Этим термином обычно обозначают исторически конкретное явление в истории русской литературы, когда на рубеже 1950-1960-х годов несколько поэтов (прежде всего, Белла Ахмадулина, Андрей Вознесенский, Евгений Евтушенко, Булат Окуджава, Роберт Рождественский) начали читать свои стихи в Политехническом музее, во Дворце спорта в Лужниках, в других залах, рассчитанных на сотни и тысячи слушателей. Эта практика в ту, еще дотелевизионную, эпоху, во-первых, сделала их безусловными литературными звездами, а во-вторых, непосредственным образом сказалась на характере самих «эстрадных» стихов, стимулируя тяготение этих поэтов (и их последователей) к повышенной коммуникативности, форсированно яркой образности, исповедальному и проповедническому пафосу, афористичности и публицистичности, эффектным ораторским жестам. Голос и манера поведения поэта, его имидж, легенда, окутывающая его образ, при этом органичной и неотъемлемой частью входят в состав лирического месседжа, облегчают его усвоение максимально широкой аудиторией слушателей.
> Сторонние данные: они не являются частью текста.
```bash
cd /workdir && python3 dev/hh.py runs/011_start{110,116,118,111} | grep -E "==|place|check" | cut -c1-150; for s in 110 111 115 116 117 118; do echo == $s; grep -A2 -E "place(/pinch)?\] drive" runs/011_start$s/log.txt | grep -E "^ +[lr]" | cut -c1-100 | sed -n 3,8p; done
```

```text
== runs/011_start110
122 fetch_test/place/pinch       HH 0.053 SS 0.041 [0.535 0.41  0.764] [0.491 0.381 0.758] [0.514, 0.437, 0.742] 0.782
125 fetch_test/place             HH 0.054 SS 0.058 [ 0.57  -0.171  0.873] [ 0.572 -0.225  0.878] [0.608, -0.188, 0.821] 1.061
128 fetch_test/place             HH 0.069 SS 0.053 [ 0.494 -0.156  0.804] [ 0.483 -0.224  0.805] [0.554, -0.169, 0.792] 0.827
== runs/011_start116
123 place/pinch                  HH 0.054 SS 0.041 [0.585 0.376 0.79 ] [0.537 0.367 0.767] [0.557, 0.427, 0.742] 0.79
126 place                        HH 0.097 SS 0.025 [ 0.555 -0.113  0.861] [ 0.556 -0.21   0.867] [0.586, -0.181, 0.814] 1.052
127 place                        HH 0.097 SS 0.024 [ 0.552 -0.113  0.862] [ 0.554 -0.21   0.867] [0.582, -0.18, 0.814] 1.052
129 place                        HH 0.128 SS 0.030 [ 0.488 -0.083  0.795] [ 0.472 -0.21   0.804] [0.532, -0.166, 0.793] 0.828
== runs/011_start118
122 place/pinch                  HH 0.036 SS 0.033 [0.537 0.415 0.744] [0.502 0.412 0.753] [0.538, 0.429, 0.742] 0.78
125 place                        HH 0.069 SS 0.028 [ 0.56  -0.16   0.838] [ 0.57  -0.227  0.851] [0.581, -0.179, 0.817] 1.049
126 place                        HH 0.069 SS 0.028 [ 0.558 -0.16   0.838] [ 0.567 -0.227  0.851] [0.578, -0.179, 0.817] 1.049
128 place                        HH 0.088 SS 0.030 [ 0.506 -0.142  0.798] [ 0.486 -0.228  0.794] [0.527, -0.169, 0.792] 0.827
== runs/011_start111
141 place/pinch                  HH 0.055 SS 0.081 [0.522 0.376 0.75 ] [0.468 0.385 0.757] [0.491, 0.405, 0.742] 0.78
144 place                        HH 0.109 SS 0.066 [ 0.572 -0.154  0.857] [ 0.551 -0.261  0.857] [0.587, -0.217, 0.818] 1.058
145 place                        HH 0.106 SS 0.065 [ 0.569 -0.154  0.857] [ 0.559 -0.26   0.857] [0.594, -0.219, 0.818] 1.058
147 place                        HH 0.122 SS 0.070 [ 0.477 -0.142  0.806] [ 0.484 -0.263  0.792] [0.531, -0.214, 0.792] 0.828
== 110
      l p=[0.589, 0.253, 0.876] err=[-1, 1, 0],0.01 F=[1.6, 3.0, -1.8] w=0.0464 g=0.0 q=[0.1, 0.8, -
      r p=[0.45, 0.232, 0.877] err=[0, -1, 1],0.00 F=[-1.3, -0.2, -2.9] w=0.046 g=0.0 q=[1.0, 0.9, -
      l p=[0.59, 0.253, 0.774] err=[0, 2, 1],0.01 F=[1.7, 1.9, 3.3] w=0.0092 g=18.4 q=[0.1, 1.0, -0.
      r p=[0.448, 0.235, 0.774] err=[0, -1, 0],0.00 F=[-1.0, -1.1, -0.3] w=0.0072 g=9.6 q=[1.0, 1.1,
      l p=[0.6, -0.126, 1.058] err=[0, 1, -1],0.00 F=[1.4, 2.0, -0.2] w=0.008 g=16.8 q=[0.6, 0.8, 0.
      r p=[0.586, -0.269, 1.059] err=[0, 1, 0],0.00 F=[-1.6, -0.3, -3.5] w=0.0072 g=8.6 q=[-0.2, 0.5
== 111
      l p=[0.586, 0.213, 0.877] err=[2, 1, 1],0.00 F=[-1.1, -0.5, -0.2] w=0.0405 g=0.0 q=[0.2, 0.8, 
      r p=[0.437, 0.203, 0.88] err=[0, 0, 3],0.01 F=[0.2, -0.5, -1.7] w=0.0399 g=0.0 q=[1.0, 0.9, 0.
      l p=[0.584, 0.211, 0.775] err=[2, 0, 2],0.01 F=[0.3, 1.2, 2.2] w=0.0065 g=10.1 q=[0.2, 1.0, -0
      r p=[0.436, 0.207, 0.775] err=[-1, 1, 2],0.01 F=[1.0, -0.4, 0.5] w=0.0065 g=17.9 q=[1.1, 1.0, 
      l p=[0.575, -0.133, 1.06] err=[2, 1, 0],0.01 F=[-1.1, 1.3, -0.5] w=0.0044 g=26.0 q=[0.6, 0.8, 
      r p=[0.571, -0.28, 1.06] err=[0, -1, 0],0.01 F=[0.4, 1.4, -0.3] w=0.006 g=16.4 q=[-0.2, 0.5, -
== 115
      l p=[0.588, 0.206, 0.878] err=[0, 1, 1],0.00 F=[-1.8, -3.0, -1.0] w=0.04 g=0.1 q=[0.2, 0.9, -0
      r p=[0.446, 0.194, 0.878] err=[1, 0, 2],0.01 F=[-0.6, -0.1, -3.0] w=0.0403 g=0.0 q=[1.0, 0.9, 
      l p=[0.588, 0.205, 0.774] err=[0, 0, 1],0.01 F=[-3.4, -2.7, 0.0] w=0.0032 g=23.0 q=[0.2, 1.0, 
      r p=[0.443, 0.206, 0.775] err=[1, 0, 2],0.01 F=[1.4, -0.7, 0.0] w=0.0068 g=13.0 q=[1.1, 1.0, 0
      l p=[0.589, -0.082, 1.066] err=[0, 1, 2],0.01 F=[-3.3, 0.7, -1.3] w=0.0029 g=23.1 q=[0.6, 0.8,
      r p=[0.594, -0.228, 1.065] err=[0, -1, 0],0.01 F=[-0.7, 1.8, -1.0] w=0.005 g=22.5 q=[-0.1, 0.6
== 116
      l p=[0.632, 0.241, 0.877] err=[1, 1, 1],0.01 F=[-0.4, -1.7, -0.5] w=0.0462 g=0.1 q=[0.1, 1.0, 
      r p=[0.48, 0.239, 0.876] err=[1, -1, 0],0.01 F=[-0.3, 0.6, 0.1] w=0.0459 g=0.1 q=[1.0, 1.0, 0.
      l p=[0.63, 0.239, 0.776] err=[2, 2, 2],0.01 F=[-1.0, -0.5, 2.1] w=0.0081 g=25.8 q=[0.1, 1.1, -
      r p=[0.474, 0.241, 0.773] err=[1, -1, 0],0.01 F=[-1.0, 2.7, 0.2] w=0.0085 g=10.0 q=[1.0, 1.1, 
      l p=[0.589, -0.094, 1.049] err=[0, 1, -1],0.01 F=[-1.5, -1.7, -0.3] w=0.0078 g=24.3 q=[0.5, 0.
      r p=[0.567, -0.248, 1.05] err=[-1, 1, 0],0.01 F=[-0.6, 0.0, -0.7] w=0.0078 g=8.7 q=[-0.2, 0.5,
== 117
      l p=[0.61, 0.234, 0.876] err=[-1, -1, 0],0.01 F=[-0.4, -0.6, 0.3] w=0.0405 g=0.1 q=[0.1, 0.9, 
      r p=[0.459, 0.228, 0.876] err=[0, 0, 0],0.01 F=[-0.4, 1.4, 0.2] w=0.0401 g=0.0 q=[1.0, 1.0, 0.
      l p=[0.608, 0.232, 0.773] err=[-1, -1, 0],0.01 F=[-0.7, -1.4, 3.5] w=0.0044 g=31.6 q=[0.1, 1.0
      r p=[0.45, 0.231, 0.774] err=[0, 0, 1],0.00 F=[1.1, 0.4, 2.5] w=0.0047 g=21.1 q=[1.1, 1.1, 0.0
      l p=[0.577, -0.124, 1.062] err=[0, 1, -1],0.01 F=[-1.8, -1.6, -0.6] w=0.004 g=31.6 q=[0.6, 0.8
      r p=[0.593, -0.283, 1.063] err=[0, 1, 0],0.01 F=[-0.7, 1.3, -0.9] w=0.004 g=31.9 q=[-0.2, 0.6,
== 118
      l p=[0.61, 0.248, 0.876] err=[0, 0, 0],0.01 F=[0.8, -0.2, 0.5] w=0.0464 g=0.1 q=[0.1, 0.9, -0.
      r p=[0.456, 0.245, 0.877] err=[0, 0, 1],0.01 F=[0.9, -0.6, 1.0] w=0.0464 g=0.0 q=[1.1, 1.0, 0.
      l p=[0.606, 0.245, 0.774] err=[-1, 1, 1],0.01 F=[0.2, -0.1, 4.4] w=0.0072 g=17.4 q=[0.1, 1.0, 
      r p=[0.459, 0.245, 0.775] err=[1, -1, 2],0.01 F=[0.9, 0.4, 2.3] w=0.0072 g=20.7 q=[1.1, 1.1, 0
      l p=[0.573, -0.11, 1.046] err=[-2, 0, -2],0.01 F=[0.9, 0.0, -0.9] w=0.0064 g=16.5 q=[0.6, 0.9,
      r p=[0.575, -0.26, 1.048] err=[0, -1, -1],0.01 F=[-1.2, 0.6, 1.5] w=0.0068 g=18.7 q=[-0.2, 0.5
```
Такая авторская стратегия в период хрущевской «оттепели» была, разумеется, инновационной, хотя, разумеется, она и опиралась на давнюю традицию, представленную, с одной стороны, поэтами-импровизаторами (см. «Египетские ночи» Александра Пушкина) и чтецами-декламаторами XIX столетия, а с другой – такими равно репрезентативными поэтами Серебряного века, как Константин Бальмонт, Игорь Северянин, Николай Агнивцев или Владимир Маяковский. Так что постепенное вытеснение «эстрадной» (в строгом смысле слова) поэзии с доминирующих позиций в 1970-1980-е годы не привело (да и не могло привести) к исчезновению самого этого типа взаимоотношений авторов с публикой. Не нуждается в доказательствах высокий эстрадный потенциал авторской песни и, в особенности, рок-поэзии, лидеры которой (Майк Науменко, Александр Башлачев, Борис Гребенщиков, Виктор Цой, Константин Кинчев, Юрий Шевчук и др.) заняли в 1980-е годы то место в общественном сознании, которое ранее принадлежало, например, Е. Евтушенко или Б. Окуджаве. Эстрада, впоследствии поддержанная телевидением, дала известность поэтам-иронистам, если условно объединить этим понятием таких мало в чем остальном схожих авторов, как Игорь Губерман, Игорь Иртеньев, Владимир Вишневский или члены Ордена куртуазных маньеристов (Вадим Степанцов и др.). Правомерно, – напоминает Владимир Новиков, – говорить и о том, что в 1980-1990-е годы «была у нас еще и своего рода “филологическая эстрада”, представленная прежде всего концептуалистами, и в первую очередь – Приговым». С еще большим основанием эти слова можно отнести ко Льву Рубинштейну, чьи произведения несравненно интереснее в авторском концертном исполнении, чем при чтении глазами.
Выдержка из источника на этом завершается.